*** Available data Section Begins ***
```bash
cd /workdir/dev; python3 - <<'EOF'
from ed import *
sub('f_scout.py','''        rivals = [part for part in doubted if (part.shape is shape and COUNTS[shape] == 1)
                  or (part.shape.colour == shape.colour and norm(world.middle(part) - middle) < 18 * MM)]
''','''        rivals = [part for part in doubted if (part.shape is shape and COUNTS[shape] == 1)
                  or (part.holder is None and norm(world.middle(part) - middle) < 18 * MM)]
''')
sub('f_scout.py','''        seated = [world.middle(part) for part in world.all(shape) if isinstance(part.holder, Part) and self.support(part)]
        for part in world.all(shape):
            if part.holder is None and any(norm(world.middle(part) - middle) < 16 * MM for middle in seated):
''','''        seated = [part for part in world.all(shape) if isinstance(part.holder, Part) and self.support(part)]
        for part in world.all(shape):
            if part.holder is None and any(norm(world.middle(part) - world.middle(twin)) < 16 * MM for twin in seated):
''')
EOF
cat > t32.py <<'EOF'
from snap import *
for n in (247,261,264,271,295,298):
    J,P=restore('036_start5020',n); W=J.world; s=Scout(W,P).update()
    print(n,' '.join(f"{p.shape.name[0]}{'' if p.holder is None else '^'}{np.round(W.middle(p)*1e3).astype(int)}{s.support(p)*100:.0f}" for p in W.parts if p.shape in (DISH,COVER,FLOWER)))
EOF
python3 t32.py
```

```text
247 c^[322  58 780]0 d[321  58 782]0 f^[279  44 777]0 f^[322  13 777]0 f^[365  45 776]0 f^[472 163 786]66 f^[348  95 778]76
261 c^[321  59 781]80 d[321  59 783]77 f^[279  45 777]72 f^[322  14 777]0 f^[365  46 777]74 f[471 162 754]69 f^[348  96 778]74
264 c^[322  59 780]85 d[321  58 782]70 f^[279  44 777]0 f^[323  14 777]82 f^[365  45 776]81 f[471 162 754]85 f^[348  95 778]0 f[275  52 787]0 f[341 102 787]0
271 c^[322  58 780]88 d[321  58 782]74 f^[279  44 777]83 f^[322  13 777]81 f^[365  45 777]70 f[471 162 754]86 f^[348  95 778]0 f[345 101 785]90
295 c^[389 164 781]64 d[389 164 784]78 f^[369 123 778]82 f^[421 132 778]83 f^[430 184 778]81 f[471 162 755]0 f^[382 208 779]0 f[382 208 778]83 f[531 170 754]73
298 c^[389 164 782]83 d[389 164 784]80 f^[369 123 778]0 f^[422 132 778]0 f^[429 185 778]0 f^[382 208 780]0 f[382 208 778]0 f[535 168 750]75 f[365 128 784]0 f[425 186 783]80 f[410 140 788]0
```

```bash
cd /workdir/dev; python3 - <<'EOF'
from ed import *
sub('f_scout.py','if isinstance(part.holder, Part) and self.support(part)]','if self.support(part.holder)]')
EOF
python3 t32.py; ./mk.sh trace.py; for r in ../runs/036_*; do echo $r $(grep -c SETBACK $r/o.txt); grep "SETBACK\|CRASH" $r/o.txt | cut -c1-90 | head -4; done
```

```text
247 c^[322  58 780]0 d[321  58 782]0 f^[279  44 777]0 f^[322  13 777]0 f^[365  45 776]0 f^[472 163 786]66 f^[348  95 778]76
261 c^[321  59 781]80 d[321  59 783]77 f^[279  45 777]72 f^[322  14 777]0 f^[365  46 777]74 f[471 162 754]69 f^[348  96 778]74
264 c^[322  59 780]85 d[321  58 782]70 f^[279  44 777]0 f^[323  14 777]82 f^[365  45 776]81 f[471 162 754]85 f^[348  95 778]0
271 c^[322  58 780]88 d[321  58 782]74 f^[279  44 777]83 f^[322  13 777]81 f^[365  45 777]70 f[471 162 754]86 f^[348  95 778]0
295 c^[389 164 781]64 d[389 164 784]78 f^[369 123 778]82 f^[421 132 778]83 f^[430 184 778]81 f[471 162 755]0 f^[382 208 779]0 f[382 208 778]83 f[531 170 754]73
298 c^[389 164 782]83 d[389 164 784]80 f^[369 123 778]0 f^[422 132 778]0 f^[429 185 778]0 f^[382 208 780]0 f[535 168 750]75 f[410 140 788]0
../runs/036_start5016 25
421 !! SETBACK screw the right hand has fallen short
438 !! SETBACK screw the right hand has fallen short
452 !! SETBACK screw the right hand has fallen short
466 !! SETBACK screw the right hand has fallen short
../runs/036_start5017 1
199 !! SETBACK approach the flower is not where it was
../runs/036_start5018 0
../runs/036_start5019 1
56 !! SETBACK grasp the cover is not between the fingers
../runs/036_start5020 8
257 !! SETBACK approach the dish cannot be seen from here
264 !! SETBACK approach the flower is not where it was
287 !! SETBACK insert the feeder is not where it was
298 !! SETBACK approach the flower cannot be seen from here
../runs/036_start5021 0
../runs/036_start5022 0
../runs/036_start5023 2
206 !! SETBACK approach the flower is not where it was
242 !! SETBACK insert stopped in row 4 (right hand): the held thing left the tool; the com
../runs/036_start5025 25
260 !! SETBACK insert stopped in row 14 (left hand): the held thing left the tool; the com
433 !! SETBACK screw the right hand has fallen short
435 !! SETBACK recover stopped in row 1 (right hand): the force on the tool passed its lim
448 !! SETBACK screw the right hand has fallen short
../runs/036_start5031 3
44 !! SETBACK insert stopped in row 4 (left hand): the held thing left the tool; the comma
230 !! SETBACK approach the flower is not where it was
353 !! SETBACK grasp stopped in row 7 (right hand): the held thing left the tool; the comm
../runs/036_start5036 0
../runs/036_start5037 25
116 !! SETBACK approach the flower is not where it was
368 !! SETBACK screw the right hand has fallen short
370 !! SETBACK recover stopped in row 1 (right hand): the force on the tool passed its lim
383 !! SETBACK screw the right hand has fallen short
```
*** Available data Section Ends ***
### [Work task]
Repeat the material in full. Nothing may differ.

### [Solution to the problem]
```bash
cd /workdir/dev; python3 - <<'EOF'
from ed import *
sub('f_scout.py','''        rivals = [part for part in doubted if (part.shape is shape and COUNTS[shape] == 1)
                  or (part.shape.colour == shape.colour and norm(world.middle(part) - middle) < 18 * MM)]
''','''        rivals = [part for part in doubted if (part.shape is shape and COUNTS[shape] == 1)
                  or (part.holder is None and norm(world.middle(part) - middle) < 18 * MM)]
''')
sub('f_scout.py','''        seated = [world.middle(part) for part in world.all(shape) if isinstance(part.holder, Part) and self.support(part)]
        for part in world.all(shape):
            if part.holder is None and any(norm(world.middle(part) - middle) < 16 * MM for middle in seated):
''','''        seated = [part for part in world.all(shape) if isinstance(part.holder, Part) and self.support(part)]
        for part in world.all(shape):
            if part.holder is None and any(norm(world.middle(part) - world.middle(twin)) < 16 * MM for twin in seated):
''')
EOF
cat > t32.py <<'EOF'
from snap import *
for n in (247,261,264,271,295,298):
    J,P=restore('036_start5020',n); W=J.world; s=Scout(W,P).update()
    print(n,' '.join(f"{p.shape.name[0]}{'' if p.holder is None else '^'}{np.round(W.middle(p)*1e3).astype(int)}{s.support(p)*100:.0f}" for p in W.parts if p.shape in (DISH,COVER,FLOWER)))
EOF
python3 t32.py
```

```text
247 c^[322  58 780]0 d[321  58 782]0 f^[279  44 777]0 f^[322  13 777]0 f^[365  45 776]0 f^[472 163 786]66 f^[348  95 778]76
261 c^[321  59 781]80 d[321  59 783]77 f^[279  45 777]72 f^[322  14 777]0 f^[365  46 777]74 f[471 162 754]69 f^[348  96 778]74
264 c^[322  59 780]85 d[321  58 782]70 f^[279  44 777]0 f^[323  14 777]82 f^[365  45 776]81 f[471 162 754]85 f^[348  95 778]0 f[275  52 787]0 f[341 102 787]0
271 c^[322  58 780]88 d[321  58 782]74 f^[279  44 777]83 f^[322  13 777]81 f^[365  45 777]70 f[471 162 754]86 f^[348  95 778]0 f[345 101 785]90
295 c^[389 164 781]64 d[389 164 784]78 f^[369 123 778]82 f^[421 132 778]83 f^[430 184 778]81 f[471 162 755]0 f^[382 208 779]0 f[382 208 778]83 f[531 170 754]73
298 c^[389 164 782]83 d[389 164 784]80 f^[369 123 778]0 f^[422 132 778]0 f^[429 185 778]0 f^[382 208 780]0 f[382 208 778]0 f[535 168 750]75 f[365 128 784]0 f[425 186 783]80 f[410 140 788]0
```

```bash
cd /workdir/dev; python3 - <<'EOF'
from ed import *
sub('f_scout.py','if isinstance(part.holder, Part) and self.support(part)]','if self.support(part.holder)]')
EOF
python3 t32.py; ./mk.sh trace.py; for r in ../runs/036_*; do echo $r $(grep -c SETBACK $r/o.txt); grep "SETBACK\|CRASH" $r/o.txt | cut -c1-90 | head -4; done
```

```text
247 c^[322  58 780]0 d[321  58 782]0 f^[279  44 777]0 f^[322  13 777]0 f^[365  45 776]0 f^[472 163 786]66 f^[348  95 778]76
261 c^[321  59 781]80 d[321  59 783]77 f^[279  45 777]72 f^[322  14 777]0 f^[365  46 777]74 f[471 162 754]69 f^[348  96 778]74
264 c^[322  59 780]85 d[321  58 782]70 f^[279  44 777]0 f^[323  14 777]82 f^[365  45 776]81 f[471 162 754]85 f^[348  95 778]0
271 c^[322  58 780]88 d[321  58 782]74 f^[279  44 777]83 f^[322  13 777]81 f^[365  45 777]70 f[471 162 754]86 f^[348  95 778]0
295 c^[389 164 781]64 d[389 164 784]78 f^[369 123 778]82 f^[421 132 778]83 f^[430 184 778]81 f[471 162 755]0 f^[382 208 779]0 f[382 208 778]83 f[531 170 754]73
298 c^[389 164 782]83 d[389 164 784]80 f^[369 123 778]0 f^[422 132 778]0 f^[429 185 778]0 f^[382 208 780]0 f[535 168 750]75 f[410 140 788]0
../runs/036_start5016 25
421 !! SETBACK screw the right hand has fallen short
438 !! SETBACK screw the right hand has fallen short
452 !! SETBACK screw the right hand has fallen short
466 !! SETBACK screw the right hand has fallen short
../runs/036_start5017 1
199 !! SETBACK approach the flower is not where it was
../runs/036_start5018 0
../runs/036_start5019 1
56 !! SETBACK grasp the cover is not between the fingers
../runs/036_start5020 8
257 !! SETBACK approach the dish cannot be seen from here
264 !! SETBACK approach the flower is not where it was
287 !! SETBACK insert the feeder is not where it was
298 !! SETBACK approach the flower cannot be seen from here
../runs/036_start5021 0
../runs/036_start5022 0
../runs/036_start5023 2
206 !! SETBACK approach the flower is not where it was
242 !! SETBACK insert stopped in row 4 (right hand): the held thing left the tool; the com
../runs/036_start5025 25
260 !! SETBACK insert stopped in row 14 (left hand): the held thing left the tool; the com
433 !! SETBACK screw the right hand has fallen short
435 !! SETBACK recover stopped in row 1 (right hand): the force on the tool passed its lim
448 !! SETBACK screw the right hand has fallen short
../runs/036_start5031 3
44 !! SETBACK insert stopped in row 4 (left hand): the held thing left the tool; the comma
230 !! SETBACK approach the flower is not where it was
353 !! SETBACK grasp stopped in row 7 (right hand): the held thing left the tool; the comm
../runs/036_start5036 0
../runs/036_start5037 25
116 !! SETBACK approach the flower is not where it was
368 !! SETBACK screw the right hand has fallen short
370 !! SETBACK recover stopped in row 1 (right hand): the force on the tool passed its lim
383 !! SETBACK screw the right hand has fallen short
```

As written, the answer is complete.